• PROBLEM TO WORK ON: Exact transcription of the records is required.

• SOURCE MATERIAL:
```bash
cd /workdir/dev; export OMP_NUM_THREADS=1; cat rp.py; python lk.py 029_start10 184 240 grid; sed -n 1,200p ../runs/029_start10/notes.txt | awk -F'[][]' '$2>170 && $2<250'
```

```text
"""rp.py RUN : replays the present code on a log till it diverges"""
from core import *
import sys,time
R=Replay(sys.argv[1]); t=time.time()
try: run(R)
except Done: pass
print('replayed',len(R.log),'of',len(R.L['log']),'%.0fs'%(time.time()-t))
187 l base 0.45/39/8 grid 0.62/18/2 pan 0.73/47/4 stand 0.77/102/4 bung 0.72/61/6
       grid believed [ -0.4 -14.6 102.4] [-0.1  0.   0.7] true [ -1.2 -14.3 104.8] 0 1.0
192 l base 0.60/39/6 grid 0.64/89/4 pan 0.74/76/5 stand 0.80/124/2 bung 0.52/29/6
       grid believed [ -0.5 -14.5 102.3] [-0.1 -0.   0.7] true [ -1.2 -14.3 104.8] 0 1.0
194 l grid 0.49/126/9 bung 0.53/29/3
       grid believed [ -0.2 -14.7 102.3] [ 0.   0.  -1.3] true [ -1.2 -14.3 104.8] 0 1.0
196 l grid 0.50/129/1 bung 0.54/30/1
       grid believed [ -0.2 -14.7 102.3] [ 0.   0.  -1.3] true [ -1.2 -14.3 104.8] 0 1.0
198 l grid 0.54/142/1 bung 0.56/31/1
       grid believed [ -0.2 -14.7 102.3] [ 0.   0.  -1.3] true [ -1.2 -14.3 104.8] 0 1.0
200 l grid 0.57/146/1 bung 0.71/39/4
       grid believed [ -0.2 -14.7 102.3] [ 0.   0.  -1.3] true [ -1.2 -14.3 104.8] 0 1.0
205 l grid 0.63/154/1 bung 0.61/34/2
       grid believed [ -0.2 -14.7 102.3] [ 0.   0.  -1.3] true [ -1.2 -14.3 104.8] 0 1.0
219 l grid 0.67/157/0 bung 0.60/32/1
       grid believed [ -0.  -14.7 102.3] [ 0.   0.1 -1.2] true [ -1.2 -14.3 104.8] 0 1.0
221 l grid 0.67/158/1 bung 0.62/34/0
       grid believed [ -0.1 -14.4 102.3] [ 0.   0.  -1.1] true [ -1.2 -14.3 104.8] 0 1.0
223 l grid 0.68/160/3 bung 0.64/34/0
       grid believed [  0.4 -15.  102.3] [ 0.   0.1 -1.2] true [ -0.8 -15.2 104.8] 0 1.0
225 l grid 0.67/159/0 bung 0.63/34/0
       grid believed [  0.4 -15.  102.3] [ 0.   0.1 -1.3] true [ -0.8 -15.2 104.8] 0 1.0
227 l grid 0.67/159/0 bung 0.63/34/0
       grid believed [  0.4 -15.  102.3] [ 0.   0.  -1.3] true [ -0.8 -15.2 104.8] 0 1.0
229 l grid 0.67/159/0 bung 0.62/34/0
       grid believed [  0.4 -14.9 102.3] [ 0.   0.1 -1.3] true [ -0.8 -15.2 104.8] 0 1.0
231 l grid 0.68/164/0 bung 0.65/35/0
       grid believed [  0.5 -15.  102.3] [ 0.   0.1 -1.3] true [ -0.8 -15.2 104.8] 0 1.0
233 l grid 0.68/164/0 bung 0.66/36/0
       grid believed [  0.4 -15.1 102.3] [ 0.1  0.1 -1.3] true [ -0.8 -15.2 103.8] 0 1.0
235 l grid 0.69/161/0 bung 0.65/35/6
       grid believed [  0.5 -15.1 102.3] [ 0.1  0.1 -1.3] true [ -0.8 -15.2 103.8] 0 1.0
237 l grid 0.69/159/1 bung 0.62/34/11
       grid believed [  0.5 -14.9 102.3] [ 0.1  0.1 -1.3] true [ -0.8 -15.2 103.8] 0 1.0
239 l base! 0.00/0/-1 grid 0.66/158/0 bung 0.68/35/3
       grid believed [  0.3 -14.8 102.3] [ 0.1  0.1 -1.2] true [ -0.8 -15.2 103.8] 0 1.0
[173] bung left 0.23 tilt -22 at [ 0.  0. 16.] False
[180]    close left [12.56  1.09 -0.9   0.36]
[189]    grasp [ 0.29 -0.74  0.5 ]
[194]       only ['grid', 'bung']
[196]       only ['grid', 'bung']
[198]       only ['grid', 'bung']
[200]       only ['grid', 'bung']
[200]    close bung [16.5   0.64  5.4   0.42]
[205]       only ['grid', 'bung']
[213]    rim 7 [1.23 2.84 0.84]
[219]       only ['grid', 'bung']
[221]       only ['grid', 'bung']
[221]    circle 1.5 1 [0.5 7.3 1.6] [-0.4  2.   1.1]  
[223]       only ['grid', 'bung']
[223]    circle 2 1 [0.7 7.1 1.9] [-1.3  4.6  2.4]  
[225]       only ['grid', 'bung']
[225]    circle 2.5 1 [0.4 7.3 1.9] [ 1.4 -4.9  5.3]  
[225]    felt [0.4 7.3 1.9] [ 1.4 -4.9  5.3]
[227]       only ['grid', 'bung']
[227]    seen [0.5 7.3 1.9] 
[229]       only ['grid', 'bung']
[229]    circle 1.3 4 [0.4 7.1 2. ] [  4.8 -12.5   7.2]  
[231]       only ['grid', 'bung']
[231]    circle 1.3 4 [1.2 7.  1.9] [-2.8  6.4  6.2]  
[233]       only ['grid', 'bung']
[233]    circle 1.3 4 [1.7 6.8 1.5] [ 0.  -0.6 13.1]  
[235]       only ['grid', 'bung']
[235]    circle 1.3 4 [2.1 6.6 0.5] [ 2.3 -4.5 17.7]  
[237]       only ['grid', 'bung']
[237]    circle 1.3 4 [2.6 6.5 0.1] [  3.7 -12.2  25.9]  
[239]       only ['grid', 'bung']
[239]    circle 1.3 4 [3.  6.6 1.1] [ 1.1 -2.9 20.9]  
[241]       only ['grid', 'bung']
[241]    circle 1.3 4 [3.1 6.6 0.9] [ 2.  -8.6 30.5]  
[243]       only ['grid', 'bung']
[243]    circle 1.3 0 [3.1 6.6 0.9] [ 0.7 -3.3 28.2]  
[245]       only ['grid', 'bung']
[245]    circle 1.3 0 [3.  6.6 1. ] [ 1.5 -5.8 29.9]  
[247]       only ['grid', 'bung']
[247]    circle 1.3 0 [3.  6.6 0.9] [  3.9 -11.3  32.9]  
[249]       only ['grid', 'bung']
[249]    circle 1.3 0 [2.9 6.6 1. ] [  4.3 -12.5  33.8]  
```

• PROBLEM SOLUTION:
```bash
cd /workdir/dev; export OMP_NUM_THREADS=1; cat rp.py; python lk.py 029_start10 184 240 grid; sed -n 1,200p ../runs/029_start10/notes.txt | awk -F'[][]' '$2>170 && $2<250'
```

```text
"""rp.py RUN : replays the present code on a log till it diverges"""
from core import *
import sys,time
R=Replay(sys.argv[1]); t=time.time()
try: run(R)
except Done: pass
print('replayed',len(R.log),'of',len(R.L['log']),'%.0fs'%(time.time()-t))
187 l base 0.45/39/8 grid 0.62/18/2 pan 0.73/47/4 stand 0.77/102/4 bung 0.72/61/6
       grid believed [ -0.4 -14.6 102.4] [-0.1  0.   0.7] true [ -1.2 -14.3 104.8] 0 1.0
192 l base 0.60/39/6 grid 0.64/89/4 pan 0.74/76/5 stand 0.80/124/2 bung 0.52/29/6
       grid believed [ -0.5 -14.5 102.3] [-0.1 -0.   0.7] true [ -1.2 -14.3 104.8] 0 1.0
194 l grid 0.49/126/9 bung 0.53/29/3
       grid believed [ -0.2 -14.7 102.3] [ 0.   0.  -1.3] true [ -1.2 -14.3 104.8] 0 1.0
196 l grid 0.50/129/1 bung 0.54/30/1
       grid believed [ -0.2 -14.7 102.3] [ 0.   0.  -1.3] true [ -1.2 -14.3 104.8] 0 1.0
198 l grid 0.54/142/1 bung 0.56/31/1
       grid believed [ -0.2 -14.7 102.3] [ 0.   0.  -1.3] true [ -1.2 -14.3 104.8] 0 1.0
200 l grid 0.57/146/1 bung 0.71/39/4
       grid believed [ -0.2 -14.7 102.3] [ 0.   0.  -1.3] true [ -1.2 -14.3 104.8] 0 1.0
205 l grid 0.63/154/1 bung 0.61/34/2
       grid believed [ -0.2 -14.7 102.3] [ 0.   0.  -1.3] true [ -1.2 -14.3 104.8] 0 1.0
219 l grid 0.67/157/0 bung 0.60/32/1
       grid believed [ -0.  -14.7 102.3] [ 0.   0.1 -1.2] true [ -1.2 -14.3 104.8] 0 1.0
221 l grid 0.67/158/1 bung 0.62/34/0
       grid believed [ -0.1 -14.4 102.3] [ 0.   0.  -1.1] true [ -1.2 -14.3 104.8] 0 1.0
223 l grid 0.68/160/3 bung 0.64/34/0
       grid believed [  0.4 -15.  102.3] [ 0.   0.1 -1.2] true [ -0.8 -15.2 104.8] 0 1.0
225 l grid 0.67/159/0 bung 0.63/34/0
       grid believed [  0.4 -15.  102.3] [ 0.   0.1 -1.3] true [ -0.8 -15.2 104.8] 0 1.0
227 l grid 0.67/159/0 bung 0.63/34/0
       grid believed [  0.4 -15.  102.3] [ 0.   0.  -1.3] true [ -0.8 -15.2 104.8] 0 1.0
229 l grid 0.67/159/0 bung 0.62/34/0
       grid believed [  0.4 -14.9 102.3] [ 0.   0.1 -1.3] true [ -0.8 -15.2 104.8] 0 1.0
231 l grid 0.68/164/0 bung 0.65/35/0
       grid believed [  0.5 -15.  102.3] [ 0.   0.1 -1.3] true [ -0.8 -15.2 104.8] 0 1.0
233 l grid 0.68/164/0 bung 0.66/36/0
       grid believed [  0.4 -15.1 102.3] [ 0.1  0.1 -1.3] true [ -0.8 -15.2 103.8] 0 1.0
235 l grid 0.69/161/0 bung 0.65/35/6
       grid believed [  0.5 -15.1 102.3] [ 0.1  0.1 -1.3] true [ -0.8 -15.2 103.8] 0 1.0
237 l grid 0.69/159/1 bung 0.62/34/11
       grid believed [  0.5 -14.9 102.3] [ 0.1  0.1 -1.3] true [ -0.8 -15.2 103.8] 0 1.0
239 l base! 0.00/0/-1 grid 0.66/158/0 bung 0.68/35/3
       grid believed [  0.3 -14.8 102.3] [ 0.1  0.1 -1.2] true [ -0.8 -15.2 103.8] 0 1.0
[173] bung left 0.23 tilt -22 at [ 0.  0. 16.] False
[180]    close left [12.56  1.09 -0.9   0.36]
[189]    grasp [ 0.29 -0.74  0.5 ]
[194]       only ['grid', 'bung']
[196]       only ['grid', 'bung']
[198]       only ['grid', 'bung']
[200]       only ['grid', 'bung']
[200]    close bung [16.5   0.64  5.4   0.42]
[205]       only ['grid', 'bung']
[213]    rim 7 [1.23 2.84 0.84]
[219]       only ['grid', 'bung']
[221]       only ['grid', 'bung']
[221]    circle 1.5 1 [0.5 7.3 1.6] [-0.4  2.   1.1]  
[223]       only ['grid', 'bung']
[223]    circle 2 1 [0.7 7.1 1.9] [-1.3  4.6  2.4]  
[225]       only ['grid', 'bung']
[225]    circle 2.5 1 [0.4 7.3 1.9] [ 1.4 -4.9  5.3]  
[225]    felt [0.4 7.3 1.9] [ 1.4 -4.9  5.3]
[227]       only ['grid', 'bung']
[227]    seen [0.5 7.3 1.9] 
[229]       only ['grid', 'bung']
[229]    circle 1.3 4 [0.4 7.1 2. ] [  4.8 -12.5   7.2]  
[231]       only ['grid', 'bung']
[231]    circle 1.3 4 [1.2 7.  1.9] [-2.8  6.4  6.2]  
[233]       only ['grid', 'bung']
[233]    circle 1.3 4 [1.7 6.8 1.5] [ 0.  -0.6 13.1]  
[235]       only ['grid', 'bung']
[235]    circle 1.3 4 [2.1 6.6 0.5] [ 2.3 -4.5 17.7]  
[237]       only ['grid', 'bung']
[237]    circle 1.3 4 [2.6 6.5 0.1] [  3.7 -12.2  25.9]  
[239]       only ['grid', 'bung']
[239]    circle 1.3 4 [3.  6.6 1.1] [ 1.1 -2.9 20.9]  
[241]       only ['grid', 'bung']
[241]    circle 1.3 4 [3.1 6.6 0.9] [ 2.  -8.6 30.5]  
[243]       only ['grid', 'bung']
[243]    circle 1.3 0 [3.1 6.6 0.9] [ 0.7 -3.3 28.2]  
[245]       only ['grid', 'bung']
[245]    circle 1.3 0 [3.  6.6 1. ] [ 1.5 -5.8 29.9]  
[247]       only ['grid', 'bung']
[247]    circle 1.3 0 [3.  6.6 0.9] [  3.9 -11.3  32.9]  
[249]       only ['grid', 'bung']
[249]    circle 1.3 0 [2.9 6.6 1. ] [  4.3 -12.5  33.8]  
```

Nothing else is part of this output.